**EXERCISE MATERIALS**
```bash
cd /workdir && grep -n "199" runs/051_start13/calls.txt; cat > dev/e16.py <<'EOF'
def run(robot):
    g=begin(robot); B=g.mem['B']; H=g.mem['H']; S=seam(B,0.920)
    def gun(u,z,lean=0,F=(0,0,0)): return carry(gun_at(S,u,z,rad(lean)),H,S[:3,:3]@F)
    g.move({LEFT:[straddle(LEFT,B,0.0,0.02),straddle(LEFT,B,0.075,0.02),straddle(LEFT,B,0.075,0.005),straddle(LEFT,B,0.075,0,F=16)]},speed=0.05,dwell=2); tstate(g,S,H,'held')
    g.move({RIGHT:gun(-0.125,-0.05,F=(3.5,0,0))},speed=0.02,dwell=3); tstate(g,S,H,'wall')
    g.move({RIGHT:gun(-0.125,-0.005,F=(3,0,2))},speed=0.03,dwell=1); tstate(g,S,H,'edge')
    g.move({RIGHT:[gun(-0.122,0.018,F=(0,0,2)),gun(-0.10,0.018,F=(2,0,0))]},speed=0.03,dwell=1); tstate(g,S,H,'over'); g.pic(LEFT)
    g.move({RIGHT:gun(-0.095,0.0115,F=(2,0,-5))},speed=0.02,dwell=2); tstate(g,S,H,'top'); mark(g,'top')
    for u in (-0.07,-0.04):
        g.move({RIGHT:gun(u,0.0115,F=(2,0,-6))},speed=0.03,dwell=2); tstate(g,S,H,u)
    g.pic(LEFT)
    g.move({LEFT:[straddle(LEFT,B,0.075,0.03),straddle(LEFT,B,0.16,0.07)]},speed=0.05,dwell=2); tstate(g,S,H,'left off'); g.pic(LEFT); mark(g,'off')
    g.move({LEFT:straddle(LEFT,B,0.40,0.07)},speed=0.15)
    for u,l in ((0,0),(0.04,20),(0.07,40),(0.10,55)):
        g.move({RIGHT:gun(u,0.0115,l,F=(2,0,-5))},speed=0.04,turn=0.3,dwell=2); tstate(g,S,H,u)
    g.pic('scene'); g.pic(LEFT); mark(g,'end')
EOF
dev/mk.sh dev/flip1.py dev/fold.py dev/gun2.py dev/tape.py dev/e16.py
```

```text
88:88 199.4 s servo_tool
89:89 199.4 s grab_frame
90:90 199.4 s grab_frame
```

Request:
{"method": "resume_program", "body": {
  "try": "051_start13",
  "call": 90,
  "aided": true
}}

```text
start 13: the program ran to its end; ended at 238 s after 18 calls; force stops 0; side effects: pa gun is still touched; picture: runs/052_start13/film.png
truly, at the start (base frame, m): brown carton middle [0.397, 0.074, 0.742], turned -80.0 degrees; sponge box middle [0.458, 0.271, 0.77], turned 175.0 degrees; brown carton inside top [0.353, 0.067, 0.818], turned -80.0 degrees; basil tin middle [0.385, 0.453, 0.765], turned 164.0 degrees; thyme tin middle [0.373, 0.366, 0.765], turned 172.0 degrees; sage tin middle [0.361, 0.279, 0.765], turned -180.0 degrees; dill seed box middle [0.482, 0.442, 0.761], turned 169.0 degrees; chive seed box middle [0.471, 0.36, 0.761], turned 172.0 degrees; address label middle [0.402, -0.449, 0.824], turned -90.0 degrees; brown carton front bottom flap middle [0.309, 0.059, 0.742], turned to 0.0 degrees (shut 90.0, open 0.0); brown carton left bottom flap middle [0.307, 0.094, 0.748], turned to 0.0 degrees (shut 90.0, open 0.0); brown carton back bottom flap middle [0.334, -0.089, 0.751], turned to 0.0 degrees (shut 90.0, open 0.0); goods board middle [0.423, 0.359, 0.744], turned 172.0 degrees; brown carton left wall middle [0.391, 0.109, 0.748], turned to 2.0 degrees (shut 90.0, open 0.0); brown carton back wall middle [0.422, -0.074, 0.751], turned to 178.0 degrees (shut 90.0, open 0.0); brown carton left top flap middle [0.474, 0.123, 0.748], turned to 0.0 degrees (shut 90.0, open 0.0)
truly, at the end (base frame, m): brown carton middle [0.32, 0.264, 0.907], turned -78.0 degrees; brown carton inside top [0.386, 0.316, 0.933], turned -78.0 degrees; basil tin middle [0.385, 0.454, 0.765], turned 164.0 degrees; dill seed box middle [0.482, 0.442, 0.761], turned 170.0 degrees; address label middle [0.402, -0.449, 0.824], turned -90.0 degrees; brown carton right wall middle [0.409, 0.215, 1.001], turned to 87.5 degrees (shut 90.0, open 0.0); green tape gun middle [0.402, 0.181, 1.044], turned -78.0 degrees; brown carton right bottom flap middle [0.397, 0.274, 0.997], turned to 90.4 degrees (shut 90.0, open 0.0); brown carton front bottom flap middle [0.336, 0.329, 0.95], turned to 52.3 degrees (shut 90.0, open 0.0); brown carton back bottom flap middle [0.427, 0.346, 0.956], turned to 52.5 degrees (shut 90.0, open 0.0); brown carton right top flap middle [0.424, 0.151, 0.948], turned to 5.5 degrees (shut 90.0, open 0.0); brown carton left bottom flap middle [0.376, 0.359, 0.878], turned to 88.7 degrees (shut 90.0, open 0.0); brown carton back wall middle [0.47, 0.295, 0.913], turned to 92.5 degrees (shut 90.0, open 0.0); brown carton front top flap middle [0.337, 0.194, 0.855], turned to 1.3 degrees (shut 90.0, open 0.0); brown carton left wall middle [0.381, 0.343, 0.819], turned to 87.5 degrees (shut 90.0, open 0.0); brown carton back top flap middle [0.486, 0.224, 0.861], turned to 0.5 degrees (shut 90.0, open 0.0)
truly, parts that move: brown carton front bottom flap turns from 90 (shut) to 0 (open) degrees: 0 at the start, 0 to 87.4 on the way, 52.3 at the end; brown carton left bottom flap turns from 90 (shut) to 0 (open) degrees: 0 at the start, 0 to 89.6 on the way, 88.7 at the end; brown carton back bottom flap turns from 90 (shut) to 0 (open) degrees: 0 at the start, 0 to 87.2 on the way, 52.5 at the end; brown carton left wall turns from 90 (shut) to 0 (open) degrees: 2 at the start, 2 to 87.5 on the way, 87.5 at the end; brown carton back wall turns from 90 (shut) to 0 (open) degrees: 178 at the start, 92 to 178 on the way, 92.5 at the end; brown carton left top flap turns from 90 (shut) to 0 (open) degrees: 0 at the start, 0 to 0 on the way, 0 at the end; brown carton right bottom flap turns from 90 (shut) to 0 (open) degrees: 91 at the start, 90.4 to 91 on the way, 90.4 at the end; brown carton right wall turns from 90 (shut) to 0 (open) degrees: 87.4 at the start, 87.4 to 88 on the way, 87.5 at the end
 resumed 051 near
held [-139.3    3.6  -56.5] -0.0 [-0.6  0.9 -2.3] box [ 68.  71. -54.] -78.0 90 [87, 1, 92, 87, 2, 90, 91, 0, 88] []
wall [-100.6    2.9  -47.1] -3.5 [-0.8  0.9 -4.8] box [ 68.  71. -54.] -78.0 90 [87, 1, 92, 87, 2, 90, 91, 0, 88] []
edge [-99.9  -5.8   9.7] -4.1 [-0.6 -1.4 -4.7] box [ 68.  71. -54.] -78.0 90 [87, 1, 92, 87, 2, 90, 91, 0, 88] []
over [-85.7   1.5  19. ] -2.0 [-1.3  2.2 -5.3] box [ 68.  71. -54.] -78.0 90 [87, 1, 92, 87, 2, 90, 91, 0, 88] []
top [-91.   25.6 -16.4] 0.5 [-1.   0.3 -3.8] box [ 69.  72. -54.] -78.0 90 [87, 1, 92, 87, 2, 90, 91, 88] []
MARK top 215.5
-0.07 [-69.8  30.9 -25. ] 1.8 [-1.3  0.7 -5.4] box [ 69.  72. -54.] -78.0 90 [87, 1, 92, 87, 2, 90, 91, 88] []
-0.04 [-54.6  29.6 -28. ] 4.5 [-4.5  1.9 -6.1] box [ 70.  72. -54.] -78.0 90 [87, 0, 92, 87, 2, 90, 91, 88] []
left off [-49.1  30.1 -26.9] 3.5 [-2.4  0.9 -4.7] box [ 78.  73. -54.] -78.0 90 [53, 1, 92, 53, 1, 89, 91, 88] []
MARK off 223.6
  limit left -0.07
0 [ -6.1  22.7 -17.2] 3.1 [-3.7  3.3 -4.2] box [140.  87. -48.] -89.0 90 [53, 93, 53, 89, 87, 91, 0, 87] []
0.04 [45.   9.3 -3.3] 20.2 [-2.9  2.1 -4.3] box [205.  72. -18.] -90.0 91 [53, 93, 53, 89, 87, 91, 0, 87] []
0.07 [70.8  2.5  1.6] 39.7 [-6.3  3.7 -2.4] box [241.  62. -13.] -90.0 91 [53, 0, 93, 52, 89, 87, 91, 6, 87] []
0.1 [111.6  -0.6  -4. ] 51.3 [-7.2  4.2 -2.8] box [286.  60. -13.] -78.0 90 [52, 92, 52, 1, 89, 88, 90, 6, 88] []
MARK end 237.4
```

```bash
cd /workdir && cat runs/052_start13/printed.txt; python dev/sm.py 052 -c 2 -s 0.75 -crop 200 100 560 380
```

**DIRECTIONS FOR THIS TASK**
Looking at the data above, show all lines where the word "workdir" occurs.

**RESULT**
cd /workdir && grep -n "199" runs/051_start13/calls.txt; cat > dev/e16.py <<'EOF'
cd /workdir && cat runs/052_start13/printed.txt; python dev/sm.py 052 -c 2 -s 0.75 -crop 200 100 560 380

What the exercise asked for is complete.